Меч прорезал сферу насквозь, и половины распались. Даже зная, что спастись не удастся, Лираэль попыталась разжать пальцы. Но Ораннис не отпускал своей жертвы, его еще связывал воедино тонкий мост – ее меч, остатки лезвия между полушариями. И мост этот сулил девушке гибель.
– Псина! – непроизвольно крикнула Лираэль, сама не зная, что такое говорит; боль и страх ослепляли девушку, заставляя ее позабыть о решимости просто взять и умереть. Снова и снова пыталась она разжать пальцы, но они вплавились в металл, и Ораннис растекался в ее крови, дабы поглотить и испепелить Лираэль своим огнем.
И тут собачьи клыки внезапно сомкнулись на запястье девушки. Лираэль почувствовала новую боль, но – боль очищающую, острую и внезапную. Оранниса не стало, как не стало и огня, грозившего уничтожить девушку. Только спустя мгновение Лираэль осознала: Псина откусила ей кисть.
Все то, что осталось от мстительной силы Оранниса, обратилось на Шкодливую Псину. Алый огонь расцвел вокруг нее. Собака выплюнула кисть, зашвырнув ее между полушариями, где та и осталась лежать, извиваясь и корчась подобно кошмарному пауку, созданному из почерневшей, обугленной плоти.
Гигантский сгусток пламени выплеснулся и захлестнул Псину; Лираэль отшатнулась назад, брови ей выжгло жаром. И вот, с протяжным воплем несбывшейся надежды, полушария разлетелись в разные стороны. Одно, едва не задев Лираэль, пронеслось мимо и рухнуло в залив, куда уже возвращалось море. Второе пролетело совсем рядом с Сабриэль и приземлилось у нее за спиной, взметнув пыль и пепел.
– Скован и расколот, – прошептала Лираэль, глядя на запястье и не веря своим глазам. Она все еще ощущала свою руку, хотя на ее месте остались лишь обожженная культя да обгорелый рукав.
Девушку затрясло; глаза застлали слезы, и Лираэль безудержно расплакалась. Не зная, что еще ей остается, она слепо побрела вперед, выкликая Псину.
– Да здесь я, здесь, – тихонько откликнулась Псина. Она лежала на боку в золе, там, где еще недавно громоздилась сфера. Заслышав голос хозяйки, собака вильнула хвостом – самым кончиком, не больше, и с земли не встала.
Лираэль опустилась на колени рядом с нею.
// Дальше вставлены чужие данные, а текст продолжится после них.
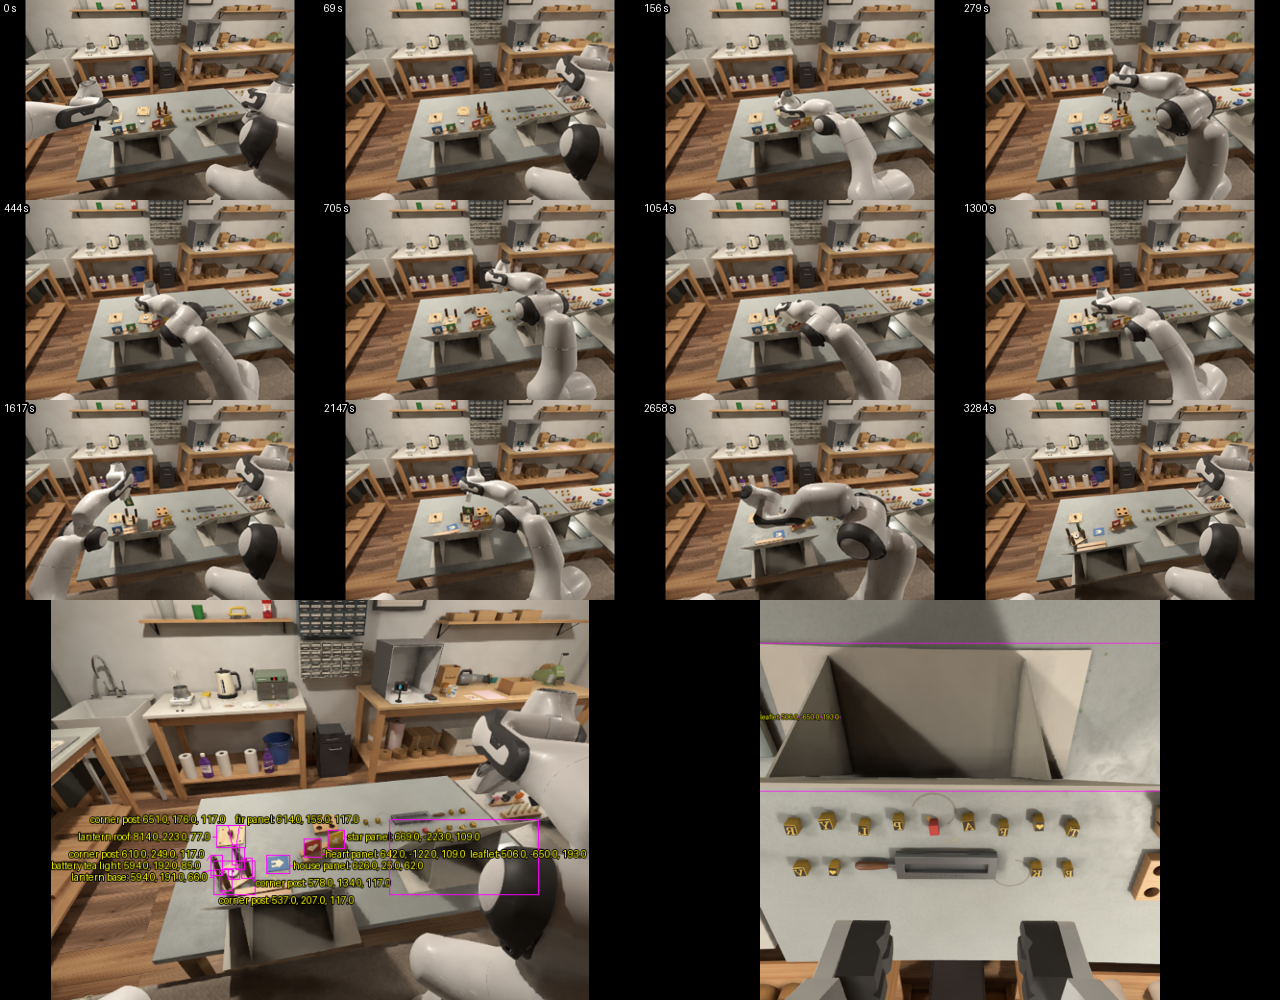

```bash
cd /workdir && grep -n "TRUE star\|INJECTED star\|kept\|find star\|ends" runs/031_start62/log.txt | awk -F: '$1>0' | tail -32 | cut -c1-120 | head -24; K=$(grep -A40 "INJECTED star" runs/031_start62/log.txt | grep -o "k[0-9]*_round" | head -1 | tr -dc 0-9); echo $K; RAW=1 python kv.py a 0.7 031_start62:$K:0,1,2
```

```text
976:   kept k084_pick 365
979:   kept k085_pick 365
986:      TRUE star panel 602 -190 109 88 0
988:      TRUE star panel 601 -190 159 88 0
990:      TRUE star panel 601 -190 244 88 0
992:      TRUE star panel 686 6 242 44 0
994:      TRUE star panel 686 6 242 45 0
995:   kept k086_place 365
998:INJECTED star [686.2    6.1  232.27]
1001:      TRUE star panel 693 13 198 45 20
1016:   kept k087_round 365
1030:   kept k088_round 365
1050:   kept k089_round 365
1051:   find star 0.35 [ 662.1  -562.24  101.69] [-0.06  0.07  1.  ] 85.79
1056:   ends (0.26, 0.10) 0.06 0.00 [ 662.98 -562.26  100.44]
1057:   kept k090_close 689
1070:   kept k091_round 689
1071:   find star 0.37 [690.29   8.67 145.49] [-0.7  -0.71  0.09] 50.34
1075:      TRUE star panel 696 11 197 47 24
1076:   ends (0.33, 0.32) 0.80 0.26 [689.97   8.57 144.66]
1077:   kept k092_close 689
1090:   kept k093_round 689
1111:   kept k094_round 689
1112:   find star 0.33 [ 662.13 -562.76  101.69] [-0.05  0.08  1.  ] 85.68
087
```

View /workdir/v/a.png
На первый взгляд Псина вроде бы не пострадала, но девушка заметила, что морда ее словно припорошена белым инеем, а кожа на шее обвисла, как будто собака мгновенно состарилась. Псина с трудом приподняла голову и лизнула хозяйку в щеку.
– Что ж, хозяюшка, дело сделано, – прошептала она, снова роняя голову. – А теперь мне придется тебя покинуть.
– Нет! – зарыдала Лираэль. Она крепко обняла собаку своей искалеченной рукой и прижалась щекой к песьему носу. – Это я, я должна была погибнуть! Я тебя не отпущу! Я люблю тебя, Псинушка!
– Будут еще и собаки, и друзья, и любовь, – прошептала Псина. – Ты нашла свою семью, и обрела свое наследие, и заняла высокое положение в мире. Я тоже тебя люблю, но мое время здесь, с тобой, истекло. Прощай, Лираэль!
И Псина исчезла. На земле осталась лежать маленькая статуэтка собаки из мыльного камня.
Позади девушки послышался голос Ираэля, затем Сабриэль, и коротко звякнул Бельгаэр, освобождая Моггета от тысячелетнего рабства, – и до чего же странно было слышать эту одну-единственную ноту после дружного хора всех колокольцев. Но звук этот раздавался издалека, откуда-то из иного места и иного времени.
Спустя мгновение девушку отыскал Сэм. Она лежала в золе, свернувшись в комочек, изувеченной рукой прижимая к себе статуэтку собаки. А в здоровой руке она держала Астараэль, скорбящую, крепко стиснув пальцами язычок, чтобы тот ненароком не звякнул.